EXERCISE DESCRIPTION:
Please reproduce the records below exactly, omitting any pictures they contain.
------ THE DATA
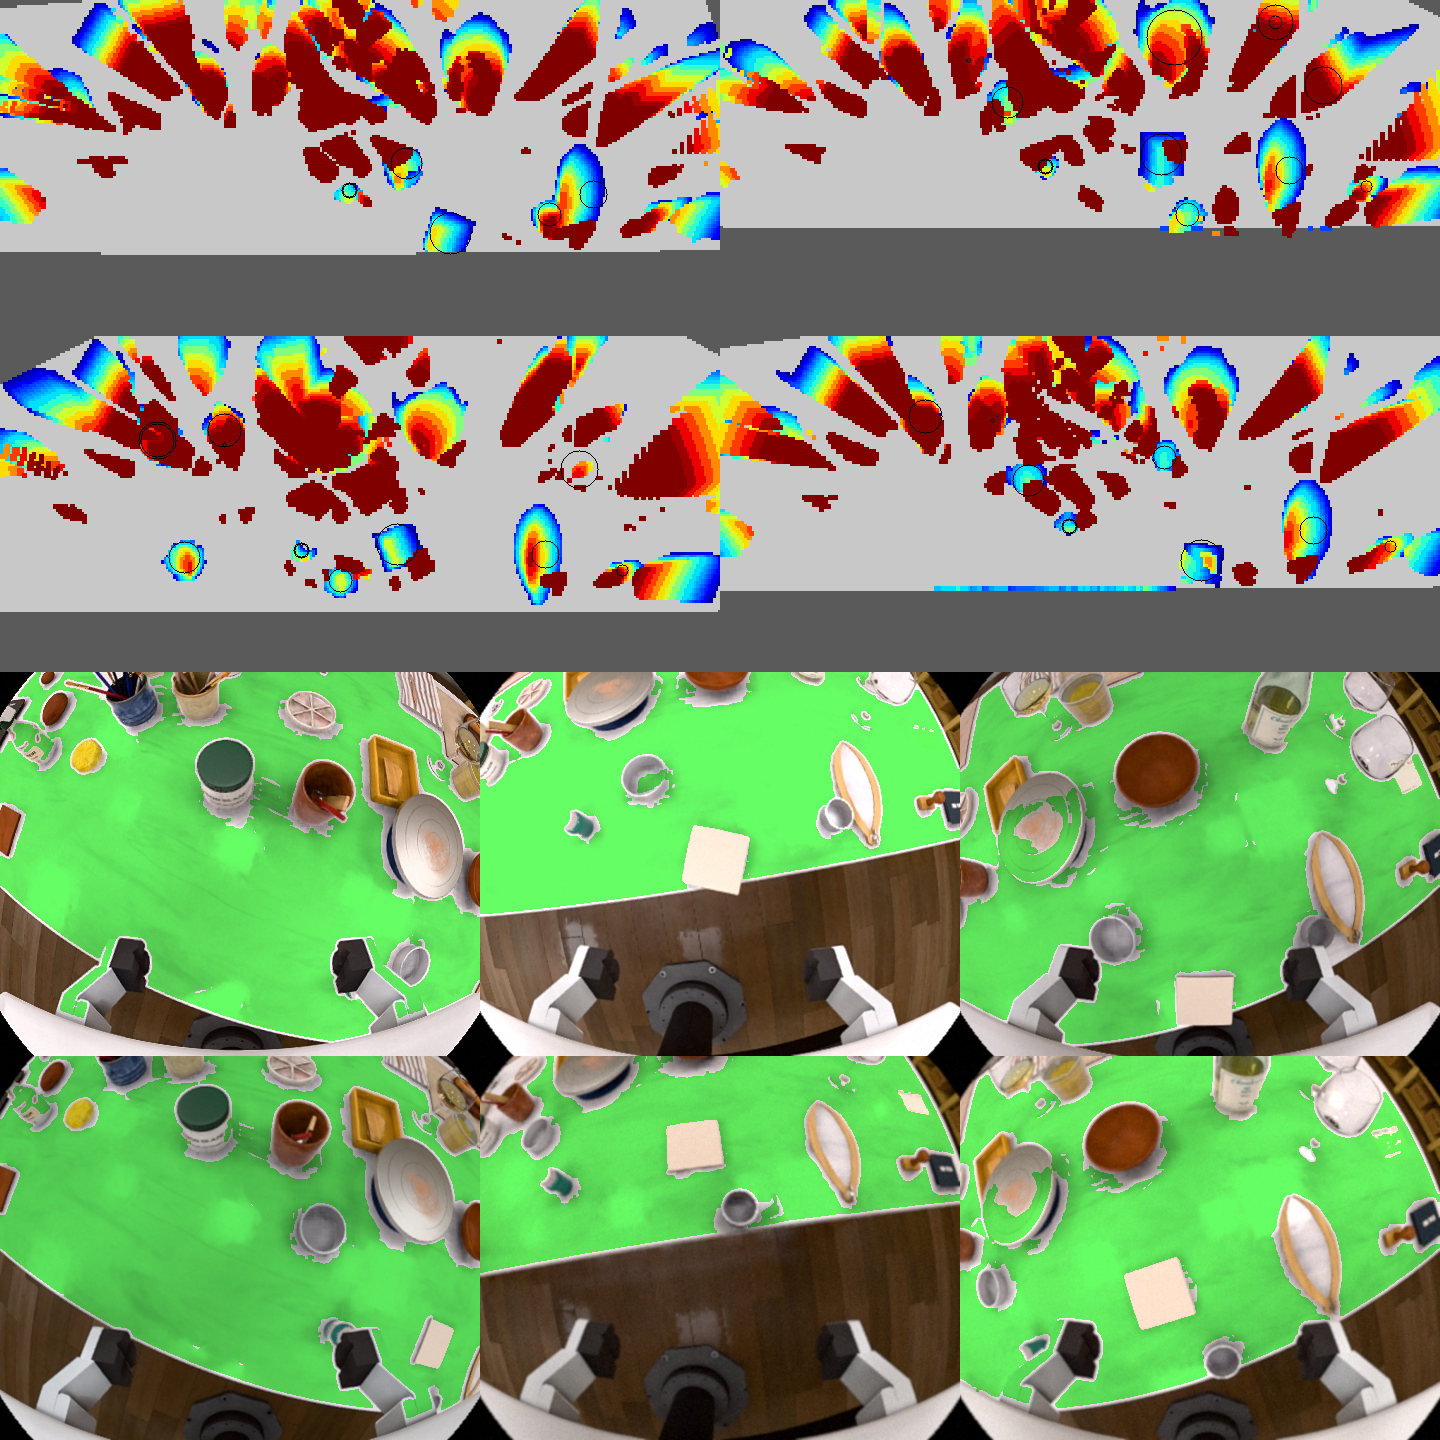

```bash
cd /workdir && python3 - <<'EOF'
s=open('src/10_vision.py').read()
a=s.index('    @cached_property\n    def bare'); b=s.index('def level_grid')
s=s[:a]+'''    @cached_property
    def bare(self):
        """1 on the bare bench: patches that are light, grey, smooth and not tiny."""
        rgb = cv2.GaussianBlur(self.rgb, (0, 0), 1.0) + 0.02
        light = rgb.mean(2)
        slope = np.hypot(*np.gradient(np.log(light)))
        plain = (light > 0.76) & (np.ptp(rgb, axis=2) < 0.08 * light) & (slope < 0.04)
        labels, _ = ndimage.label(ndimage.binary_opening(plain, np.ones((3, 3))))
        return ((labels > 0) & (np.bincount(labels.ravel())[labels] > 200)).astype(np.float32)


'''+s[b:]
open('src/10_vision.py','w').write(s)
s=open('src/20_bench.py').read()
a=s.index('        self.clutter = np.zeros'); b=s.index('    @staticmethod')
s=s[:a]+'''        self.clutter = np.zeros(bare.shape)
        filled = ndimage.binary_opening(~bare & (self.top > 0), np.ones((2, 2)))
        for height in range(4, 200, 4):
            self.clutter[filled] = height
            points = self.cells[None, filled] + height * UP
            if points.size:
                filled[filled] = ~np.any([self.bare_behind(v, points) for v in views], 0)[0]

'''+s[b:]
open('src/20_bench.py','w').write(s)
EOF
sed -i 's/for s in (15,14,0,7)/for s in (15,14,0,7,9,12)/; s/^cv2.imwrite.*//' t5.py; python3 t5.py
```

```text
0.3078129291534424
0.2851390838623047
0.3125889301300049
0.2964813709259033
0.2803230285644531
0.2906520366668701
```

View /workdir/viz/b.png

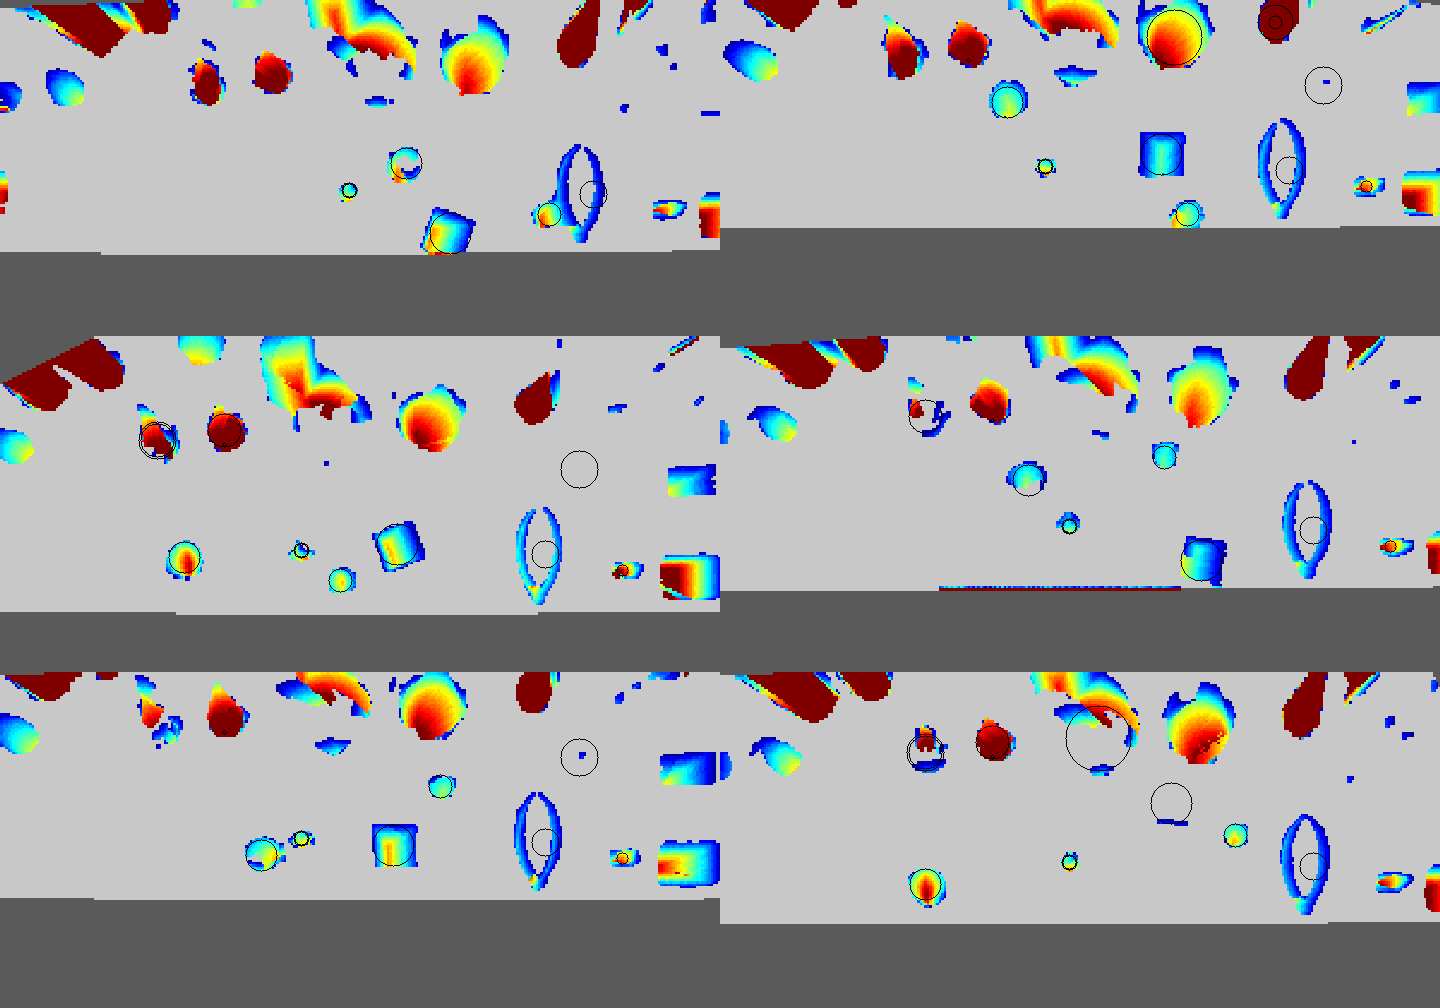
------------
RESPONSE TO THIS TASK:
```bash
cd /workdir && python3 - <<'EOF'
s=open('src/10_vision.py').read()
a=s.index('    @cached_property\n    def bare'); b=s.index('def level_grid')
s=s[:a]+'''    @cached_property
    def bare(self):
        """1 on the bare bench: patches that are light, grey, smooth and not tiny."""
        rgb = cv2.GaussianBlur(self.rgb, (0, 0), 1.0) + 0.02
        light = rgb.mean(2)
        slope = np.hypot(*np.gradient(np.log(light)))
        plain = (light > 0.76) & (np.ptp(rgb, axis=2) < 0.08 * light) & (slope < 0.04)
        labels, _ = ndimage.label(ndimage.binary_opening(plain, np.ones((3, 3))))
        return ((labels > 0) & (np.bincount(labels.ravel())[labels] > 200)).astype(np.float32)


'''+s[b:]
open('src/10_vision.py','w').write(s)
s=open('src/20_bench.py').read()
a=s.index('        self.clutter = np.zeros'); b=s.index('    @staticmethod')
s=s[:a]+'''        self.clutter = np.zeros(bare.shape)
        filled = ndimage.binary_opening(~bare & (self.top > 0), np.ones((2, 2)))
        for height in range(4, 200, 4):
            self.clutter[filled] = height
            points = self.cells[None, filled] + height * UP
            if points.size:
                filled[filled] = ~np.any([self.bare_behind(v, points) for v in views], 0)[0]

'''+s[b:]
open('src/20_bench.py','w').write(s)
EOF
sed -i 's/for s in (15,14,0,7)/for s in (15,14,0,7,9,12)/; s/^cv2.imwrite.*//' t5.py; python3 t5.py
```

```text
0.3078129291534424
0.2851390838623047
0.3125889301300049
0.2964813709259033
0.2803230285644531
0.2906520366668701
```

View /workdir/viz/b.png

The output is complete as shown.